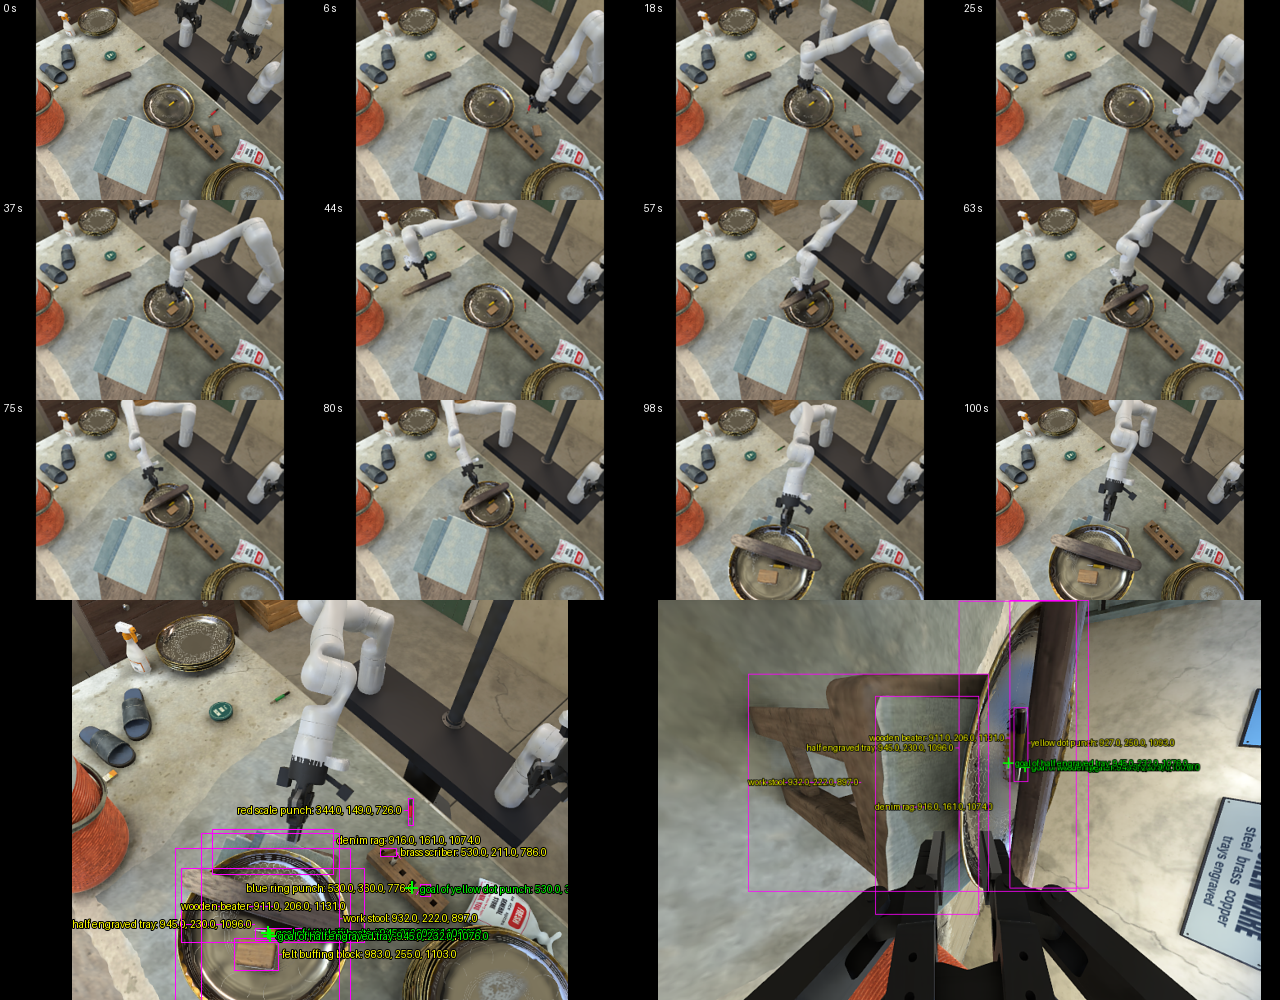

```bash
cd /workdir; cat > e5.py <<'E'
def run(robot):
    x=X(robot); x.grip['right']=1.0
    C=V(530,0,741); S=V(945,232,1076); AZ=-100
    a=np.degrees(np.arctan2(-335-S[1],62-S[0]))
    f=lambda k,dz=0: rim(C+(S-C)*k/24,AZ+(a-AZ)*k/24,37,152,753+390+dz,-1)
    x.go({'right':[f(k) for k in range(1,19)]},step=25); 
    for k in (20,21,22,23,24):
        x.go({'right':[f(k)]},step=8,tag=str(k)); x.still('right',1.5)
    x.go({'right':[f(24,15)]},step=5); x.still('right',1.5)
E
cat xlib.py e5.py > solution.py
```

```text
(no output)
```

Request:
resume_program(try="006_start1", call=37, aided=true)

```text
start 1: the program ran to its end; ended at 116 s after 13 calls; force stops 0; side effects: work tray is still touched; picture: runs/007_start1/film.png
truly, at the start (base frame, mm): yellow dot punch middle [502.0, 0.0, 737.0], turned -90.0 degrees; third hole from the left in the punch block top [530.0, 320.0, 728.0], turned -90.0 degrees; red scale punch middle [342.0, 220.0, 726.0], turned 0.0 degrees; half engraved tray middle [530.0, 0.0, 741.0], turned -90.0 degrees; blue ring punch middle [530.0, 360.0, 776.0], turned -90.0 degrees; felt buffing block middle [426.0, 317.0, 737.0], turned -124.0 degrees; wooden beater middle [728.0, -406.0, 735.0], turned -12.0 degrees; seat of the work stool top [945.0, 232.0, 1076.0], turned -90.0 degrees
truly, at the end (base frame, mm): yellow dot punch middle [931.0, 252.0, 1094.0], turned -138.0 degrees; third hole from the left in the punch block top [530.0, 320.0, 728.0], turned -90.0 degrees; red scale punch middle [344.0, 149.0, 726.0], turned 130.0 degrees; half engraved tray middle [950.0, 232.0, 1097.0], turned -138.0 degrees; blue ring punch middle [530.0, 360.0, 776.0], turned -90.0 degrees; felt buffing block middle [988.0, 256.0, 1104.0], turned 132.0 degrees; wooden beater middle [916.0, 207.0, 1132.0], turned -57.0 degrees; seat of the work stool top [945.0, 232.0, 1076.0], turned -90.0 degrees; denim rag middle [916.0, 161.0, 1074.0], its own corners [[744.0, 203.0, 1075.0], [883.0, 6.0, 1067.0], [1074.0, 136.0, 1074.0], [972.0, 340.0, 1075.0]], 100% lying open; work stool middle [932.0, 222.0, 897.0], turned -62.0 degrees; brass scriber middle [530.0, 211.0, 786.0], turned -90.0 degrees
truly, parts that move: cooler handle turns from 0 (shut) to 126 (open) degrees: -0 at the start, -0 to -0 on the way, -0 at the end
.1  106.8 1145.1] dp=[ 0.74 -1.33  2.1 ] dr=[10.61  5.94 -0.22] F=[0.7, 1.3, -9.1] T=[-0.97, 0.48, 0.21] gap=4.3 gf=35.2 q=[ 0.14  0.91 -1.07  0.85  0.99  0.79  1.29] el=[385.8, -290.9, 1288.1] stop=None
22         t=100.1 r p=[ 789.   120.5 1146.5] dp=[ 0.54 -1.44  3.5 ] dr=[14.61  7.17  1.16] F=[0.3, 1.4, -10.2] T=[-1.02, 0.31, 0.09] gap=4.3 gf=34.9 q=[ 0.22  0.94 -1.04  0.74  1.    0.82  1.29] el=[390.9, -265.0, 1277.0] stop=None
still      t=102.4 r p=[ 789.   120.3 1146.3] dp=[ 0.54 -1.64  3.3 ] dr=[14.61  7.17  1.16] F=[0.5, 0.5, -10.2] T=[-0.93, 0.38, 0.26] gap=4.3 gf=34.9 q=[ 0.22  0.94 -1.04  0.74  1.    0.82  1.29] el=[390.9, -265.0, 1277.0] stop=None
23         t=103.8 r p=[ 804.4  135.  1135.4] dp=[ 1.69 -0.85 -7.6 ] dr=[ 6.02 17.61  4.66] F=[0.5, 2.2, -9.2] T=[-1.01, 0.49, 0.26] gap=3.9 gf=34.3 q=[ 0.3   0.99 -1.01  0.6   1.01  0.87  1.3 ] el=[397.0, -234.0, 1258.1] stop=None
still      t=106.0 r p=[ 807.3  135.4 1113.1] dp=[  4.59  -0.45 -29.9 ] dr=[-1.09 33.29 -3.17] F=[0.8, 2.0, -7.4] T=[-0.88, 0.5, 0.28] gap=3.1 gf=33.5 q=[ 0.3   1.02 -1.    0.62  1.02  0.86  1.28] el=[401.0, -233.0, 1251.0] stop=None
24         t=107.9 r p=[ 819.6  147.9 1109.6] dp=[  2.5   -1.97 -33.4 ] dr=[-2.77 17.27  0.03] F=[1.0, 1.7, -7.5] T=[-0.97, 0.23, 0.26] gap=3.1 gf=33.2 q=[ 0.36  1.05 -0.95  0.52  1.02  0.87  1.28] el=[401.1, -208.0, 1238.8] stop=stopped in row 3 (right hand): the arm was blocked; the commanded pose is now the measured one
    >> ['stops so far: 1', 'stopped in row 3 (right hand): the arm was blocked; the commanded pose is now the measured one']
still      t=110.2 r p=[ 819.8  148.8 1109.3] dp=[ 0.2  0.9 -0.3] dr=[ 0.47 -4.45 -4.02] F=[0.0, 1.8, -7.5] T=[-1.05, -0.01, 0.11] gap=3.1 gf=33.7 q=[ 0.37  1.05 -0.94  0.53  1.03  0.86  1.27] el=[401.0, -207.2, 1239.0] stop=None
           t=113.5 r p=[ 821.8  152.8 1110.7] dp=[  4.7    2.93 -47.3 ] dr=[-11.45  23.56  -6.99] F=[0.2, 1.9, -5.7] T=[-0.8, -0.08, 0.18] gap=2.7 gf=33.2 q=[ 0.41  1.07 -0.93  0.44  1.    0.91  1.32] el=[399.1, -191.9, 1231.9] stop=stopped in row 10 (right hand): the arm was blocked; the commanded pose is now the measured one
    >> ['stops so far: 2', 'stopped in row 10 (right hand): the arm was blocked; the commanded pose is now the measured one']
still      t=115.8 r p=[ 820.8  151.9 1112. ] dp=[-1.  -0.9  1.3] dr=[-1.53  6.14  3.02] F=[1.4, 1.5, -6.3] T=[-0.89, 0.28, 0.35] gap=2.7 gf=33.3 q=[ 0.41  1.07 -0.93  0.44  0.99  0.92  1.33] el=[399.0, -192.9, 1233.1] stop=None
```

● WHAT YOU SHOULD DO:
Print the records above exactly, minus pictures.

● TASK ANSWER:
```bash
cd /workdir; cat > e5.py <<'E'
def run(robot):
    x=X(robot); x.grip['right']=1.0
    C=V(530,0,741); S=V(945,232,1076); AZ=-100
    a=np.degrees(np.arctan2(-335-S[1],62-S[0]))
    f=lambda k,dz=0: rim(C+(S-C)*k/24,AZ+(a-AZ)*k/24,37,152,753+390+dz,-1)
    x.go({'right':[f(k) for k in range(1,19)]},step=25); 
    for k in (20,21,22,23,24):
        x.go({'right':[f(k)]},step=8,tag=str(k)); x.still('right',1.5)
    x.go({'right':[f(24,15)]},step=5); x.still('right',1.5)
E
cat xlib.py e5.py > solution.py
```

```text
(no output)
```

Request:
resume_program(try="006_start1", call=37, aided=true)

```text
start 1: the program ran to its end; ended at 116 s after 13 calls; force stops 0; side effects: work tray is still touched; picture: runs/007_start1/film.png
truly, at the start (base frame, mm): yellow dot punch middle [502.0, 0.0, 737.0], turned -90.0 degrees; third hole from the left in the punch block top [530.0, 320.0, 728.0], turned -90.0 degrees; red scale punch middle [342.0, 220.0, 726.0], turned 0.0 degrees; half engraved tray middle [530.0, 0.0, 741.0], turned -90.0 degrees; blue ring punch middle [530.0, 360.0, 776.0], turned -90.0 degrees; felt buffing block middle [426.0, 317.0, 737.0], turned -124.0 degrees; wooden beater middle [728.0, -406.0, 735.0], turned -12.0 degrees; seat of the work stool top [945.0, 232.0, 1076.0], turned -90.0 degrees
truly, at the end (base frame, mm): yellow dot punch middle [931.0, 252.0, 1094.0], turned -138.0 degrees; third hole from the left in the punch block top [530.0, 320.0, 728.0], turned -90.0 degrees; red scale punch middle [344.0, 149.0, 726.0], turned 130.0 degrees; half engraved tray middle [950.0, 232.0, 1097.0], turned -138.0 degrees; blue ring punch middle [530.0, 360.0, 776.0], turned -90.0 degrees; felt buffing block middle [988.0, 256.0, 1104.0], turned 132.0 degrees; wooden beater middle [916.0, 207.0, 1132.0], turned -57.0 degrees; seat of the work stool top [945.0, 232.0, 1076.0], turned -90.0 degrees; denim rag middle [916.0, 161.0, 1074.0], its own corners [[744.0, 203.0, 1075.0], [883.0, 6.0, 1067.0], [1074.0, 136.0, 1074.0], [972.0, 340.0, 1075.0]], 100% lying open; work stool middle [932.0, 222.0, 897.0], turned -62.0 degrees; brass scriber middle [530.0, 211.0, 786.0], turned -90.0 degrees
truly, parts that move: cooler handle turns from 0 (shut) to 126 (open) degrees: -0 at the start, -0 to -0 on the way, -0 at the end
.1  106.8 1145.1] dp=[ 0.74 -1.33  2.1 ] dr=[10.61  5.94 -0.22] F=[0.7, 1.3, -9.1] T=[-0.97, 0.48, 0.21] gap=4.3 gf=35.2 q=[ 0.14  0.91 -1.07  0.85  0.99  0.79  1.29] el=[385.8, -290.9, 1288.1] stop=None
22         t=100.1 r p=[ 789.   120.5 1146.5] dp=[ 0.54 -1.44  3.5 ] dr=[14.61  7.17  1.16] F=[0.3, 1.4, -10.2] T=[-1.02, 0.31, 0.09] gap=4.3 gf=34.9 q=[ 0.22  0.94 -1.04  0.74  1.    0.82  1.29] el=[390.9, -265.0, 1277.0] stop=None
still      t=102.4 r p=[ 789.   120.3 1146.3] dp=[ 0.54 -1.64  3.3 ] dr=[14.61  7.17  1.16] F=[0.5, 0.5, -10.2] T=[-0.93, 0.38, 0.26] gap=4.3 gf=34.9 q=[ 0.22  0.94 -1.04  0.74  1.    0.82  1.29] el=[390.9, -265.0, 1277.0] stop=None
23         t=103.8 r p=[ 804.4  135.  1135.4] dp=[ 1.69 -0.85 -7.6 ] dr=[ 6.02 17.61  4.66] F=[0.5, 2.2, -9.2] T=[-1.01, 0.49, 0.26] gap=3.9 gf=34.3 q=[ 0.3   0.99 -1.01  0.6   1.01  0.87  1.3 ] el=[397.0, -234.0, 1258.1] stop=None
still      t=106.0 r p=[ 807.3  135.4 1113.1] dp=[  4.59  -0.45 -29.9 ] dr=[-1.09 33.29 -3.17] F=[0.8, 2.0, -7.4] T=[-0.88, 0.5, 0.28] gap=3.1 gf=33.5 q=[ 0.3   1.02 -1.    0.62  1.02  0.86  1.28] el=[401.0, -233.0, 1251.0] stop=None
24         t=107.9 r p=[ 819.6  147.9 1109.6] dp=[  2.5   -1.97 -33.4 ] dr=[-2.77 17.27  0.03] F=[1.0, 1.7, -7.5] T=[-0.97, 0.23, 0.26] gap=3.1 gf=33.2 q=[ 0.36  1.05 -0.95  0.52  1.02  0.87  1.28] el=[401.1, -208.0, 1238.8] stop=stopped in row 3 (right hand): the arm was blocked; the commanded pose is now the measured one
    >> ['stops so far: 1', 'stopped in row 3 (right hand): the arm was blocked; the commanded pose is now the measured one']
still      t=110.2 r p=[ 819.8  148.8 1109.3] dp=[ 0.2  0.9 -0.3] dr=[ 0.47 -4.45 -4.02] F=[0.0, 1.8, -7.5] T=[-1.05, -0.01, 0.11] gap=3.1 gf=33.7 q=[ 0.37  1.05 -0.94  0.53  1.03  0.86  1.27] el=[401.0, -207.2, 1239.0] stop=None
           t=113.5 r p=[ 821.8  152.8 1110.7] dp=[  4.7    2.93 -47.3 ] dr=[-11.45  23.56  -6.99] F=[0.2, 1.9, -5.7] T=[-0.8, -0.08, 0.18] gap=2.7 gf=33.2 q=[ 0.41  1.07 -0.93  0.44  1.    0.91  1.32] el=[399.1, -191.9, 1231.9] stop=stopped in row 10 (right hand): the arm was blocked; the commanded pose is now the measured one
    >> ['stops so far: 2', 'stopped in row 10 (right hand): the arm was blocked; the commanded pose is now the measured one']
still      t=115.8 r p=[ 820.8  151.9 1112. ] dp=[-1.  -0.9  1.3] dr=[-1.53  6.14  3.02] F=[1.4, 1.5, -6.3] T=[-0.89, 0.28, 0.35] gap=2.7 gf=33.3 q=[ 0.41  1.07 -0.93  0.44  0.99  0.92  1.33] el=[399.0, -192.9, 1233.1] stop=None
```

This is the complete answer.